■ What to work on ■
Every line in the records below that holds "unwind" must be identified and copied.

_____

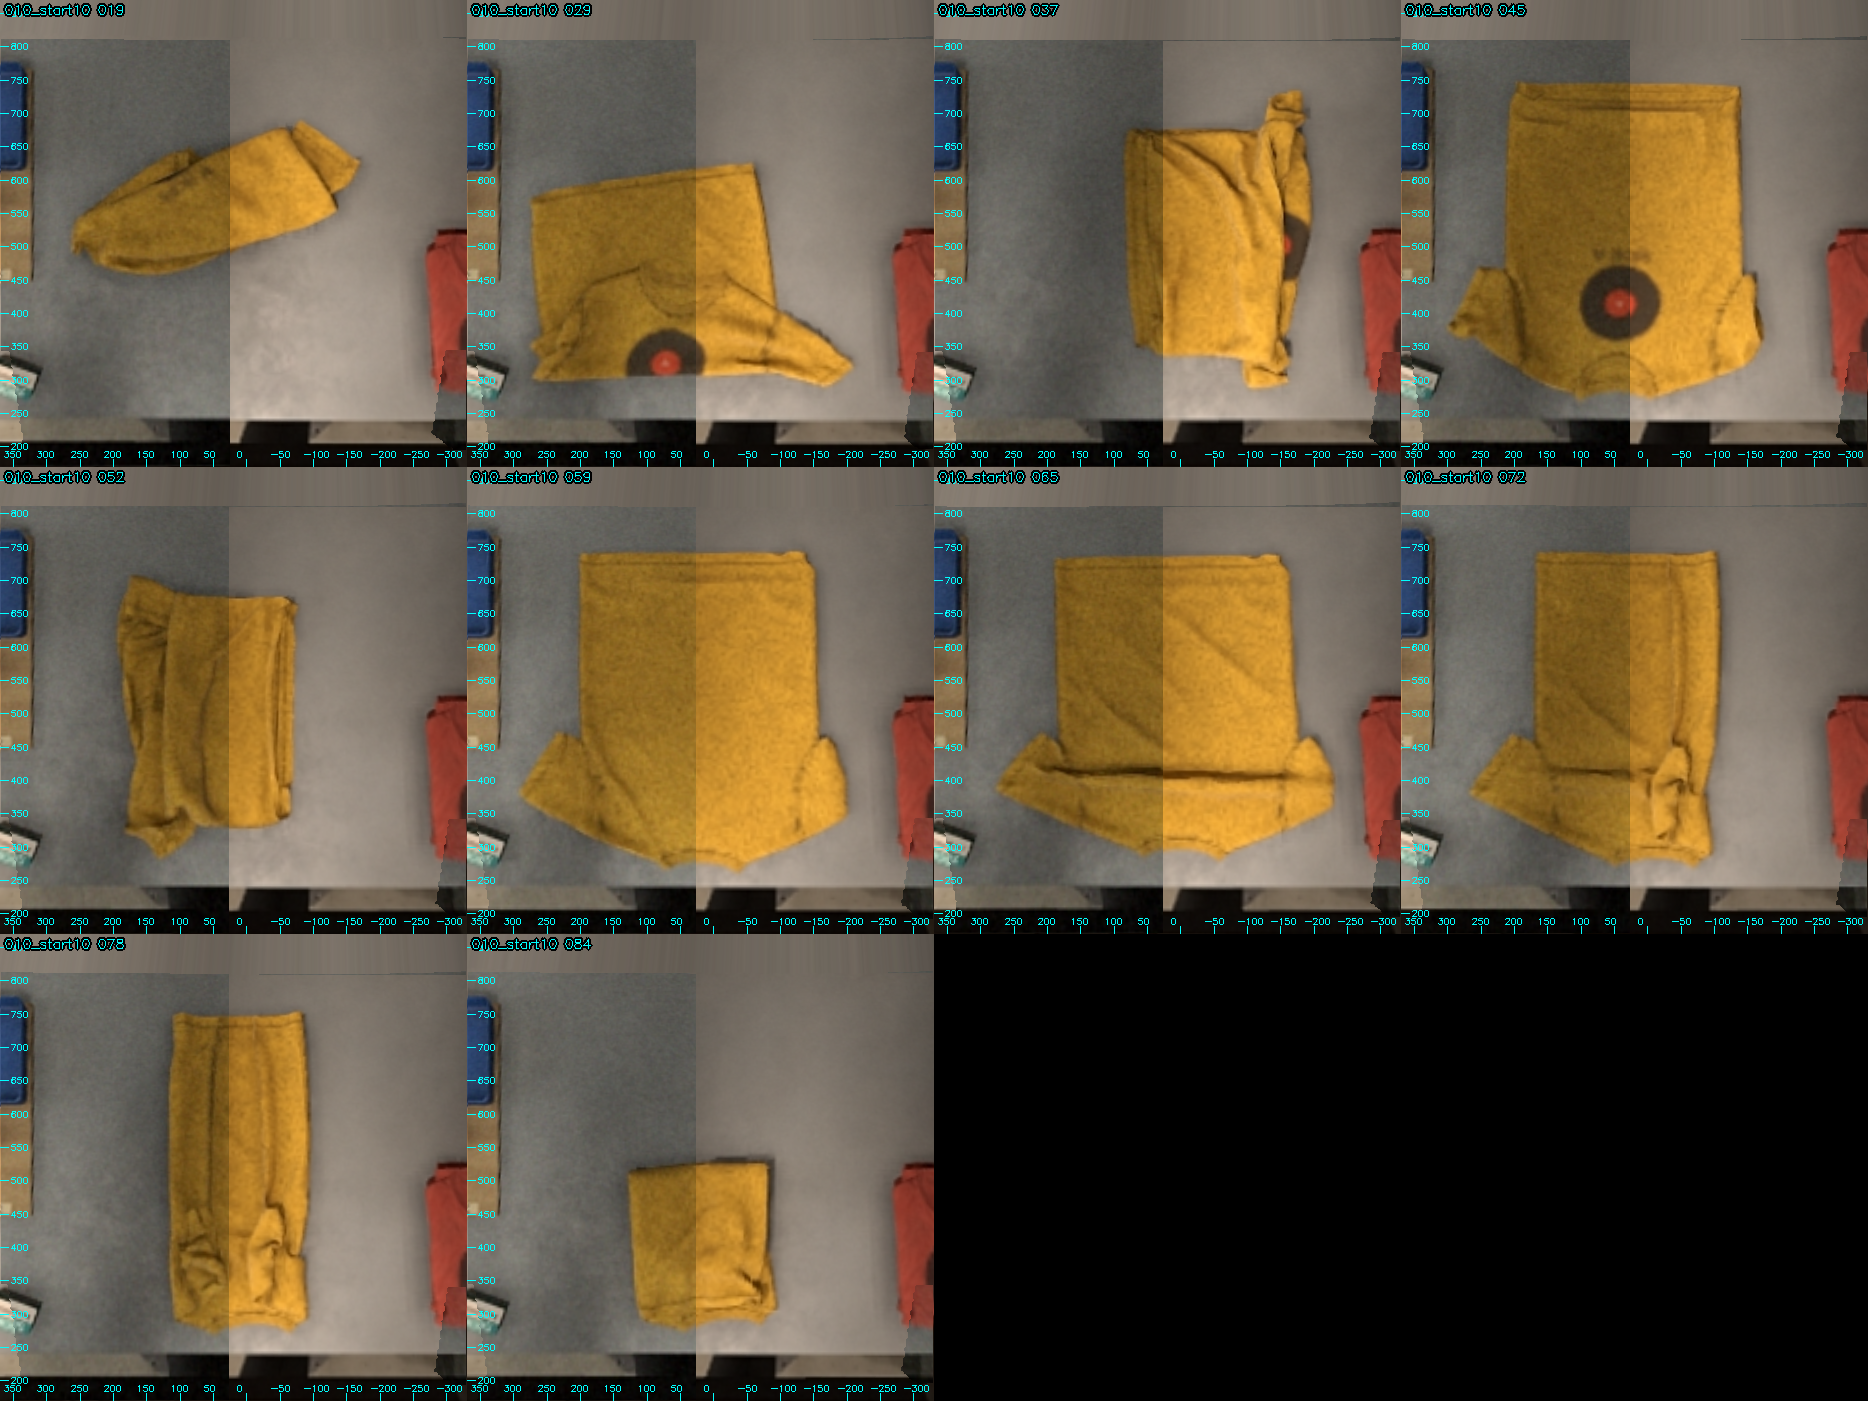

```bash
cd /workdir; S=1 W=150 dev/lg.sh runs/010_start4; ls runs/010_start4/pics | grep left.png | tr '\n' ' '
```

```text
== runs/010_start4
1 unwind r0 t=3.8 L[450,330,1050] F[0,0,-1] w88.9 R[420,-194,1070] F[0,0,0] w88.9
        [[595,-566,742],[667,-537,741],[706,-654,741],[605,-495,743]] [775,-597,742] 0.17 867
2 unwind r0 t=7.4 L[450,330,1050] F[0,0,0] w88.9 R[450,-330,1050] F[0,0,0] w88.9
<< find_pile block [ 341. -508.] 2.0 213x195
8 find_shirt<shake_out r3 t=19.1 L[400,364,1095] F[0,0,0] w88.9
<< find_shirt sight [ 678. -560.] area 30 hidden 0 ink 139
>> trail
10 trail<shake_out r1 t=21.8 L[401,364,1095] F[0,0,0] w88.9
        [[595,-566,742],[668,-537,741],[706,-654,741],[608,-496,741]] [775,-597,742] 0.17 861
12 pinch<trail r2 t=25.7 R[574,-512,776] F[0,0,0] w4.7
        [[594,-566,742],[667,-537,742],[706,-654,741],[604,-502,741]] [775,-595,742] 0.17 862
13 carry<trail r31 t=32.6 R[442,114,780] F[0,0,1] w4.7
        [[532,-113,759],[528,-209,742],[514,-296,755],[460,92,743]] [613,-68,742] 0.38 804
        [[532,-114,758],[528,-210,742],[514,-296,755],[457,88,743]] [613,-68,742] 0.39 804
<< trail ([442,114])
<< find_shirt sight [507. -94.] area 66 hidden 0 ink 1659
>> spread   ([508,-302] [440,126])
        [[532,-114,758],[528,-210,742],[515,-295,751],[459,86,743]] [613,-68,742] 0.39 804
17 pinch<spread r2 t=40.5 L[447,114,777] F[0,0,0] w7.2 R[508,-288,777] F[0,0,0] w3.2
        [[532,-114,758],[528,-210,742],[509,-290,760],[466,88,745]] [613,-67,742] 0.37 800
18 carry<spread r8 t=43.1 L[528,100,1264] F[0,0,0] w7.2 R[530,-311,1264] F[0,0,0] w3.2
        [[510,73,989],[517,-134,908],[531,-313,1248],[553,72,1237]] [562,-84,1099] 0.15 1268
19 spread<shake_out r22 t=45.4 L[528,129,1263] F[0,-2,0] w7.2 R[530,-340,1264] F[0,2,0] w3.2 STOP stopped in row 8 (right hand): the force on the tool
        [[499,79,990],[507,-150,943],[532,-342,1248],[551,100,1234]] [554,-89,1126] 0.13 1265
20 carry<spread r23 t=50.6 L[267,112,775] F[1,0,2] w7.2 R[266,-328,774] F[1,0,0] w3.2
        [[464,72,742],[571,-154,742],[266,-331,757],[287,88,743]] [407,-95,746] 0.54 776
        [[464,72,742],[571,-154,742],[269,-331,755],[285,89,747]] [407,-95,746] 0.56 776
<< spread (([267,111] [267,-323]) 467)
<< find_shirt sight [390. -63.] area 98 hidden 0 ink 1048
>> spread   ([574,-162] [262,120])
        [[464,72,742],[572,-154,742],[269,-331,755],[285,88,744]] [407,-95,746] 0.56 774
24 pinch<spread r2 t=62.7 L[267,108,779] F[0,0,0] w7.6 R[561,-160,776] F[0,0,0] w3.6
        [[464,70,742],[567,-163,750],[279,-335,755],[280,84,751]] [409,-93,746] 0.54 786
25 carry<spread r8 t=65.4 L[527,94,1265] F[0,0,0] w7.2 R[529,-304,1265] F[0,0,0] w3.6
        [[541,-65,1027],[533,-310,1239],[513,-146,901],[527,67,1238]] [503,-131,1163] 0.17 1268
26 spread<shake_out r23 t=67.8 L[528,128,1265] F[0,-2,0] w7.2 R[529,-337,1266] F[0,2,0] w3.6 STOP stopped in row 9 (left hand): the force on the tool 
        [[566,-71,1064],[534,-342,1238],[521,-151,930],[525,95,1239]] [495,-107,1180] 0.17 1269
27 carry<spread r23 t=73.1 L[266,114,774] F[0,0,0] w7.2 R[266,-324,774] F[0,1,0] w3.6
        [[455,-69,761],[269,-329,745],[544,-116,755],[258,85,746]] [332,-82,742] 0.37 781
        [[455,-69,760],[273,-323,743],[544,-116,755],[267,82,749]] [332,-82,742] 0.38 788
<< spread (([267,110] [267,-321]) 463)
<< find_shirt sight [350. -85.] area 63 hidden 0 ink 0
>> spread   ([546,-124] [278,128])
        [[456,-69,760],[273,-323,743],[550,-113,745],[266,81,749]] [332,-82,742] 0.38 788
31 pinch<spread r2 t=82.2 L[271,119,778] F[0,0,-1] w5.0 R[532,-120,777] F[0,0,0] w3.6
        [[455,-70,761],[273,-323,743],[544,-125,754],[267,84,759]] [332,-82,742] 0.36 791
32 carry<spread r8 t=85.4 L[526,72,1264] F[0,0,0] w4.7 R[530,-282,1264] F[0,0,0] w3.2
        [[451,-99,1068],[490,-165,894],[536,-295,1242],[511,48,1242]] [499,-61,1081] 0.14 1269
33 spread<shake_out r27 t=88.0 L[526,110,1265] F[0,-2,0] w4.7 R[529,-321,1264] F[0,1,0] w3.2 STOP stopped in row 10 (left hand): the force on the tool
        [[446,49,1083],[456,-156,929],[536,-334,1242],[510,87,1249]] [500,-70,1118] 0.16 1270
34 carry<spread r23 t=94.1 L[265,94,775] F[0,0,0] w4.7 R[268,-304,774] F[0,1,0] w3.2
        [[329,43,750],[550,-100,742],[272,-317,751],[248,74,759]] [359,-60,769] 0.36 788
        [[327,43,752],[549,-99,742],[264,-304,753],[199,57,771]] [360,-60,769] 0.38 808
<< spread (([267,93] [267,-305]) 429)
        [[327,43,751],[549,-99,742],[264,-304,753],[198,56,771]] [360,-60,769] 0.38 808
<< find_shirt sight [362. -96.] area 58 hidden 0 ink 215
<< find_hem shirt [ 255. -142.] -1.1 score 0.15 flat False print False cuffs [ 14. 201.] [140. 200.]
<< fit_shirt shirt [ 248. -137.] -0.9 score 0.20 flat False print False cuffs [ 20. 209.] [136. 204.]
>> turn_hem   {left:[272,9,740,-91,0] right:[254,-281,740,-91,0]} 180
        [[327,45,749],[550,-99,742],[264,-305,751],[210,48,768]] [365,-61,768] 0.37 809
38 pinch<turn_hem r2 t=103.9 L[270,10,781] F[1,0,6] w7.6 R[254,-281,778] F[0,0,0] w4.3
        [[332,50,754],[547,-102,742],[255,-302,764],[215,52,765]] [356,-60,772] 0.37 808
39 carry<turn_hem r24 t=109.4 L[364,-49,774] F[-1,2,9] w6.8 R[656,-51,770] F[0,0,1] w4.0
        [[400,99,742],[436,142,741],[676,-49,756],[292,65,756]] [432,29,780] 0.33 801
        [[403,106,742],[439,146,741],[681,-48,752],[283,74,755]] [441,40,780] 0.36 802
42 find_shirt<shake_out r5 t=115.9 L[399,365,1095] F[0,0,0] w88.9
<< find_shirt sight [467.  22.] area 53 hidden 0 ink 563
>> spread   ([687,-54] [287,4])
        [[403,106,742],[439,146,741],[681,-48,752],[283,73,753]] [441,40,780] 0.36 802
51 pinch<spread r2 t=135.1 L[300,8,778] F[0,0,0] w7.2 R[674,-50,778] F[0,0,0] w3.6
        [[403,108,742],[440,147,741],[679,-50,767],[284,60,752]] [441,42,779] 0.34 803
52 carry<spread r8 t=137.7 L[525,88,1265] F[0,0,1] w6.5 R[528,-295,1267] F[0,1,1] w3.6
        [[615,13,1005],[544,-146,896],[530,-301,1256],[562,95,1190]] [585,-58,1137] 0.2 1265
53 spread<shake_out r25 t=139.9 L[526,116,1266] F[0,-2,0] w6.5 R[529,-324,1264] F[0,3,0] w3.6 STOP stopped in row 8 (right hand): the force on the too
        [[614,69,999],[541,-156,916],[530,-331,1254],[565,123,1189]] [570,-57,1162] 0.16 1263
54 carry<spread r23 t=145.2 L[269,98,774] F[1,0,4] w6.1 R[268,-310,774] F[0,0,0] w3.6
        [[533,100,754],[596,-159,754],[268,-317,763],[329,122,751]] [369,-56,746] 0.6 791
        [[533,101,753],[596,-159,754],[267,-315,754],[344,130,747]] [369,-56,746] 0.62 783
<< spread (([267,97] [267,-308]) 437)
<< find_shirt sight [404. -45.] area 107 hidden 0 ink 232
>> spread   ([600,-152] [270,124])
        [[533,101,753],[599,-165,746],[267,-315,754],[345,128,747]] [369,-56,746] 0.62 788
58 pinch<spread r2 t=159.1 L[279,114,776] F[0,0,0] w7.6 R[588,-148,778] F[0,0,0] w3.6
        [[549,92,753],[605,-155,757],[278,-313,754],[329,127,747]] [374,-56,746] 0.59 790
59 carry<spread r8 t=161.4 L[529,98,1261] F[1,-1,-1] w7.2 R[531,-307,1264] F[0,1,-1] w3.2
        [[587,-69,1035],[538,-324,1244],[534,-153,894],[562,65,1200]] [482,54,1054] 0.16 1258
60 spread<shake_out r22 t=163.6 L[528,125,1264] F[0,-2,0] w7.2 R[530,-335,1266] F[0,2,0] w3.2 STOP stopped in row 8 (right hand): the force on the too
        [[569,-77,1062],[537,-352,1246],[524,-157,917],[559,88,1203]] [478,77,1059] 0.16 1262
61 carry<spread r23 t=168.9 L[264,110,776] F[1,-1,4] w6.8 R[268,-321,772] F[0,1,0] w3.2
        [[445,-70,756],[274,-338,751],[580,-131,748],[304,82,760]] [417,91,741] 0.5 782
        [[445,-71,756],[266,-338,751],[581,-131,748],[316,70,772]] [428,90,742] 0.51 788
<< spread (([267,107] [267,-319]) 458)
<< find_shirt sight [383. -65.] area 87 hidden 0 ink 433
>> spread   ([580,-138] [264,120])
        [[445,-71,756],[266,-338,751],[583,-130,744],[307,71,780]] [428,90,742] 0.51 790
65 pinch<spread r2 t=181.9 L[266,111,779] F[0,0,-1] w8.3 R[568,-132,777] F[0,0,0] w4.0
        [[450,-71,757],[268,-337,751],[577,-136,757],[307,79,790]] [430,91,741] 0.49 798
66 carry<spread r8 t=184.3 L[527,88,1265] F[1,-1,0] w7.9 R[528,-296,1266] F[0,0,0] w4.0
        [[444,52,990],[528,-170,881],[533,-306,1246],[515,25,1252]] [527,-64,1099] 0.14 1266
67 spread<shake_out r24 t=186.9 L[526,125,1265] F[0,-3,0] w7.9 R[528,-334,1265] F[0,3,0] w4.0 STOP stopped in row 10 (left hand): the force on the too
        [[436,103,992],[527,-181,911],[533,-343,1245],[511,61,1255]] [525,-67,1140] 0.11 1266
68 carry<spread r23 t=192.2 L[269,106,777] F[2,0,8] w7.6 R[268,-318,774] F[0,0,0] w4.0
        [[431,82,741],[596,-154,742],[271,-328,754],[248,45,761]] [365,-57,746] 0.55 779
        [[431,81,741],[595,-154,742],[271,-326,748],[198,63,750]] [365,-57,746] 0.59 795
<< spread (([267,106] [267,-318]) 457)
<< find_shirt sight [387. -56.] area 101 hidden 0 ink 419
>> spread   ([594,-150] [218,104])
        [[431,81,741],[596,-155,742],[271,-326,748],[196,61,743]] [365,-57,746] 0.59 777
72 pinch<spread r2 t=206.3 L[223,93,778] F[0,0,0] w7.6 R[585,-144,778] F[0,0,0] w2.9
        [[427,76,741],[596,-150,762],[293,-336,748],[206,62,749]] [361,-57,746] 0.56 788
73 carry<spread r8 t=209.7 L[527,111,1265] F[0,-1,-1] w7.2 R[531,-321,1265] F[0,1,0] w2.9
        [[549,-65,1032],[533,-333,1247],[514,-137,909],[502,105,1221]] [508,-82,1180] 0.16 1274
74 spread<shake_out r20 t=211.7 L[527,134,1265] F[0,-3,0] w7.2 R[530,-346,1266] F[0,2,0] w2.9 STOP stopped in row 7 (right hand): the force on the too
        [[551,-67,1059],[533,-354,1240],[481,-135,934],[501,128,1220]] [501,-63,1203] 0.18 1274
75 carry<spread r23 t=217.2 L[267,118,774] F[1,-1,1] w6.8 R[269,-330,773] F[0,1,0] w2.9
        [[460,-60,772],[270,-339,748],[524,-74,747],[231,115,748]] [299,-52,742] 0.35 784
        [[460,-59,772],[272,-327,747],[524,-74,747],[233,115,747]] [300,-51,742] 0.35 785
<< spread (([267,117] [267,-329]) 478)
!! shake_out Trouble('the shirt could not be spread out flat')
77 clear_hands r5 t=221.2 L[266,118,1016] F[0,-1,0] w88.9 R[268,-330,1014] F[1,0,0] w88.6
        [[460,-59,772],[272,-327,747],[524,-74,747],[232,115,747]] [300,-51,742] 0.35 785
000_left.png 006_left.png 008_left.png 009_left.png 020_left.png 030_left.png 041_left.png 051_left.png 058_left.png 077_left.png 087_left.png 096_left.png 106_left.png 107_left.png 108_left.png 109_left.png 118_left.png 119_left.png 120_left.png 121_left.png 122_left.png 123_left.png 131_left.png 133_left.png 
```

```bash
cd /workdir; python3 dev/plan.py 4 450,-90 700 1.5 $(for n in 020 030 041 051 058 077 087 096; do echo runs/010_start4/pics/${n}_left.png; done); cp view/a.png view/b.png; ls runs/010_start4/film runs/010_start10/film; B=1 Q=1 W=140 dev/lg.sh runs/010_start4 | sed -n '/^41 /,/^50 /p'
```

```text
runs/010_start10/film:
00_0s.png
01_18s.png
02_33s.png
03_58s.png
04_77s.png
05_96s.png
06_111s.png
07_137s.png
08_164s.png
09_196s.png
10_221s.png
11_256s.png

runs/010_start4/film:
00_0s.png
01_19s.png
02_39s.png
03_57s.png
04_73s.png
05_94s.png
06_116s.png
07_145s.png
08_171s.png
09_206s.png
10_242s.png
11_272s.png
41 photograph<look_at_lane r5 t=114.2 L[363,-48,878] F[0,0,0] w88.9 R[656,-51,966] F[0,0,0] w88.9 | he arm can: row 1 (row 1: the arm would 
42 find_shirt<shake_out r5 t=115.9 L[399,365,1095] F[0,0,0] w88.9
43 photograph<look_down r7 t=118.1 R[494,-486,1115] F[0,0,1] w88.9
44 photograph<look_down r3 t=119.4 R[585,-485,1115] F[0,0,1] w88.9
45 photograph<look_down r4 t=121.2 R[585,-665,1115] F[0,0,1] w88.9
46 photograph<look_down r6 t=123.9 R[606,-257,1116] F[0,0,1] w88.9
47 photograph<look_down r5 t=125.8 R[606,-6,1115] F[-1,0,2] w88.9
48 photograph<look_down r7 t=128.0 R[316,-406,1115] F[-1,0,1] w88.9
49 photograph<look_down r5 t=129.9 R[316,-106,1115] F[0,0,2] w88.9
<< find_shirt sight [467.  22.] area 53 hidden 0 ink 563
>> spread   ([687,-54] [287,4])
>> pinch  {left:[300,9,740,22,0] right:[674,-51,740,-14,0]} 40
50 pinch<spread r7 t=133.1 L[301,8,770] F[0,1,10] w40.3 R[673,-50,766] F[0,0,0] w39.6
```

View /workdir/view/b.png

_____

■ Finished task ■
1 unwind r0 t=3.8 L[450,330,1050] F[0,0,-1] w88.9 R[420,-194,1070] F[0,0,0] w88.9
2 unwind r0 t=7.4 L[450,330,1050] F[0,0,0] w88.9 R[450,-330,1050] F[0,0,0] w88.9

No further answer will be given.